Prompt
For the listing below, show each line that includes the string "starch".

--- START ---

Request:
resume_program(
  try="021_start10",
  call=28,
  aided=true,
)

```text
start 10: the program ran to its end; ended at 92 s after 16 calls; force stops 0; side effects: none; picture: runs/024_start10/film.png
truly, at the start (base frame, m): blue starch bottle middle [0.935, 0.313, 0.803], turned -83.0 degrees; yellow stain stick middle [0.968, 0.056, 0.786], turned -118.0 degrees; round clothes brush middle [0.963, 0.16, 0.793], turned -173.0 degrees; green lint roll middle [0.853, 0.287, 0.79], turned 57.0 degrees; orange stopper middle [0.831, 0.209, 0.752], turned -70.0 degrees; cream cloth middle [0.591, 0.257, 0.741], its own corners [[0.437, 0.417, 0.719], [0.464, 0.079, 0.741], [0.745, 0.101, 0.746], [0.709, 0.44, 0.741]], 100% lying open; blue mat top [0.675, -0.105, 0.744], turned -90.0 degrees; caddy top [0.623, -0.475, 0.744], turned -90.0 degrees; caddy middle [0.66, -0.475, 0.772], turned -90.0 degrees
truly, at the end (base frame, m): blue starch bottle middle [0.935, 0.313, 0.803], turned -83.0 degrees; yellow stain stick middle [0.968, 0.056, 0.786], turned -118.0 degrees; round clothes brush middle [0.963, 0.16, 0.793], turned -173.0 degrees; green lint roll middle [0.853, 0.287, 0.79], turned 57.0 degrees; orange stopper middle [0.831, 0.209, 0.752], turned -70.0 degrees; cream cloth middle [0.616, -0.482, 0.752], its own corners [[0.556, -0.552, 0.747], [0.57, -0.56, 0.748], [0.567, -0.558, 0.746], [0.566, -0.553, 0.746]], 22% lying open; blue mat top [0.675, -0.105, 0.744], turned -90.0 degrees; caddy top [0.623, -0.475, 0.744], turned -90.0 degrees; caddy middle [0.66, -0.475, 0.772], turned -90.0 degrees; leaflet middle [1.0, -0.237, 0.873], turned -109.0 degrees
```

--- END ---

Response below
truly, at the start (base frame, m): blue starch bottle middle [0.935, 0.313, 0.803], turned -83.0 degrees; yellow stain stick middle [0.968, 0.056, 0.786], turned -118.0 degrees; round clothes brush middle [0.963, 0.16, 0.793], turned -173.0 degrees; green lint roll middle [0.853, 0.287, 0.79], turned 57.0 degrees; orange stopper middle [0.831, 0.209, 0.752], turned -70.0 degrees; cream cloth middle [0.591, 0.257, 0.741], its own corners [[0.437, 0.417, 0.719], [0.464, 0.079, 0.741], [0.745, 0.101, 0.746], [0.709, 0.44, 0.741]], 100% lying open; blue mat top [0.675, -0.105, 0.744], turned -90.0 degrees; caddy top [0.623, -0.475, 0.744], turned -90.0 degrees; caddy middle [0.66, -0.475, 0.772], turned -90.0 degrees
truly, at the end (base frame, m): blue starch bottle middle [0.935, 0.313, 0.803], turned -83.0 degrees; yellow stain stick middle [0.968, 0.056, 0.786], turned -118.0 degrees; round clothes brush middle [0.963, 0.16, 0.793], turned -173.0 degrees; green lint roll middle [0.853, 0.287, 0.79], turned 57.0 degrees; orange stopper middle [0.831, 0.209, 0.752], turned -70.0 degrees; cream cloth middle [0.616, -0.482, 0.752], its own corners [[0.556, -0.552, 0.747], [0.57, -0.56, 0.748], [0.567, -0.558, 0.746], [0.566, -0.553, 0.746]], 22% lying open; blue mat top [0.675, -0.105, 0.744], turned -90.0 degrees; caddy top [0.623, -0.475, 0.744], turned -90.0 degrees; caddy middle [0.66, -0.475, 0.772], turned -90.0 degrees; leaflet middle [1.0, -0.237, 0.873], turned -109.0 degrees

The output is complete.